Economic Development: Whose Asset Building?

Business Development and Tax Policy

There are a number of economic approaches and apparatuses that the city can differently support, to enable not only job-creation but real asset-building for all workers in the city.

An equitable innovation economy

The millenial generation is well-known for their innovation with technology and their embrace of diversity and social change, so are important sources for problem-solving and imagining new work forces and new industries. Yet inequity and racial disparity in nearly every Baltimore indicator mean that millenials of color are twice as likely as their white peers to be unemployed, to face staggering amounts of debt if they are able to attend college, and to face innumerable other obstacles. Freddie Gray and Korryn Gaines were millenials, yet his hyper-policed and under-resourced neighborhood hardly represents the work of a city seeking to nurture its next economic leaders[16]. The task of truly creating an equitable innovation economy is a crucial example of the the importance of the interrelated factors, and need for interrelated solutions, as mentioned above.

Democratically controlled economic institutions

The hallmark of solidarity economics are more democratically controlled, forms of business, which take a variety of forms including worker cooperatives, horizontally managed ESOPs (Employee Stock Ownership Plans), worker self-directed non-profits, community land trusts, and other forms of social enterprise that include pathways to employee ownership of capital[17].

Co-operatives and other forms of democratically controlled institutions are not new developments in communities.  There is also a long history of successful co-operatives, ranging from very small “mom and pop” shops to entities with thousands of worker-owners. Land O’Lakes, one of the largest producers of butter and cheese in the United States, is co-operatively owned with several thousand producer-members, and approximately 10,000 employees.
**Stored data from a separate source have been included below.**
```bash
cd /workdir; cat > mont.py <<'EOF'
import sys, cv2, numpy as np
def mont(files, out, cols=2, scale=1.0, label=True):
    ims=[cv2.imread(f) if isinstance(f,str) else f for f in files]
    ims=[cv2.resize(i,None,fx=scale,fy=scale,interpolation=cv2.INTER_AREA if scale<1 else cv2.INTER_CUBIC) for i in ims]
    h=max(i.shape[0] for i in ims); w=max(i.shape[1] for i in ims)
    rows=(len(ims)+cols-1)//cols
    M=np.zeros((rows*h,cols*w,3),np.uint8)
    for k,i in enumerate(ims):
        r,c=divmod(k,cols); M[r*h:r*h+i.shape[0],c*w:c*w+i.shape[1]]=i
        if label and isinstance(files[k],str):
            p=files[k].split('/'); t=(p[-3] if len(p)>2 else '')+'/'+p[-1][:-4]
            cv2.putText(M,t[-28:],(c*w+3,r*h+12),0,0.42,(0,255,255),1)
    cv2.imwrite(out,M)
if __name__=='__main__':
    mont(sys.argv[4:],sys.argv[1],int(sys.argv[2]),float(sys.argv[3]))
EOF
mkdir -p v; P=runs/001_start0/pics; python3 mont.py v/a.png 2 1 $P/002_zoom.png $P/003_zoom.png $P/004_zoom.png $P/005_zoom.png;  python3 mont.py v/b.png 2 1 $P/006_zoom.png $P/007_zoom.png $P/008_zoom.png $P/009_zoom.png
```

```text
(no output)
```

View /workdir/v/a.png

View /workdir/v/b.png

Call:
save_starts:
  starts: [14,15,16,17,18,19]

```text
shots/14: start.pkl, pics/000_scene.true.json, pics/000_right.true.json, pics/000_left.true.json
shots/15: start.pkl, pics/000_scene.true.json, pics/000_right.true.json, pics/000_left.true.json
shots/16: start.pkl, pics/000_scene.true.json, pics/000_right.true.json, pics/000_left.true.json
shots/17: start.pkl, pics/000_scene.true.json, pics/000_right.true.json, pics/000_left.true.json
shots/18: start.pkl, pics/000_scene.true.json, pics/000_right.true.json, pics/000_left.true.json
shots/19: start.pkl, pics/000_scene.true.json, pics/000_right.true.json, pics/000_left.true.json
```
There are also forms of democratically controlled enterprise, meaning that employees have a path to ownership or acquisition of capital, in addition to wage-earning.

Such forms of enterprise—based on networks and mutual aid— have been an important part of most traditions of entrepreneurship, and have a particularly important history in Black communities. Indeed, an array of black workers, activists, and intellectuals have either supported or participated in co-operatives (Gordon Nembhard, 2014).  The dearth of such Black-owned cooperatives and Black solidarity economics today in America is a testament to the massive physical and political violence that Whites were willing to employ to halt such activity, such as with the mass lynchings of Black farmers (who were putting together a farm cooperative) in Elaine, Arkansas in 1919, the bombing and obliteration of Black Tulsa (aka Black Wall Street) in 1921 in Oklahoma, or the destruction of Hayti, North Carolina via urban renewal and highway construction through the 1940s and 1950s.

At their best, co-operatives and other forms of democratically controlled enterprise increase the ability of communities to fulfill their needs, tend to provide higher wages and more benefits than other business entities, provide more opportunity for job advancement, and generate more wealth and equity for worker-owners. Furthermore, as they are worker owned and controlled they tend to increase worker engagement in broader society.[18]

There are currently several cooperatives in Baltimore. MECU, one of the largest credit unions in Maryland, is a credit union open to people who live, work, or attend church/school in Baltimore. Red Emma’s, an independent bookstore/coffeehouse, is co-operatively owned. The Baltimore biodiesel cooperative is one of the few biodiesel providers in the region, and is co-operatively owned as well. And there are several attempts to expand the number and types of cooperatives in the Baltimore region. Developing co-operatives in neighborhoods like Sandtown-Winchester can develop neighborhood equity and wealth, significantly increase the range and quality of goods exchanged within them, significantly decrease unemployment, and build civic capacity. The City of Baltimore can enhance support for cooperatives by doing three things:

  1. Provide seed money for democratically controlled institutions directly.
  2. Providing money for training in these institutions’ development and maintenance.
  3. Connect workforce funding to democratically controlled institutions.
  4. Making a portion of city contracts open only to democratically controlled institutions.
  5. Require large private employers to subcontract with democratically controlled institutions. {Austin, 2014 #8166}

Third sector and quasi-governmental actors

Anchor institutions (universities, colleges, NGOs)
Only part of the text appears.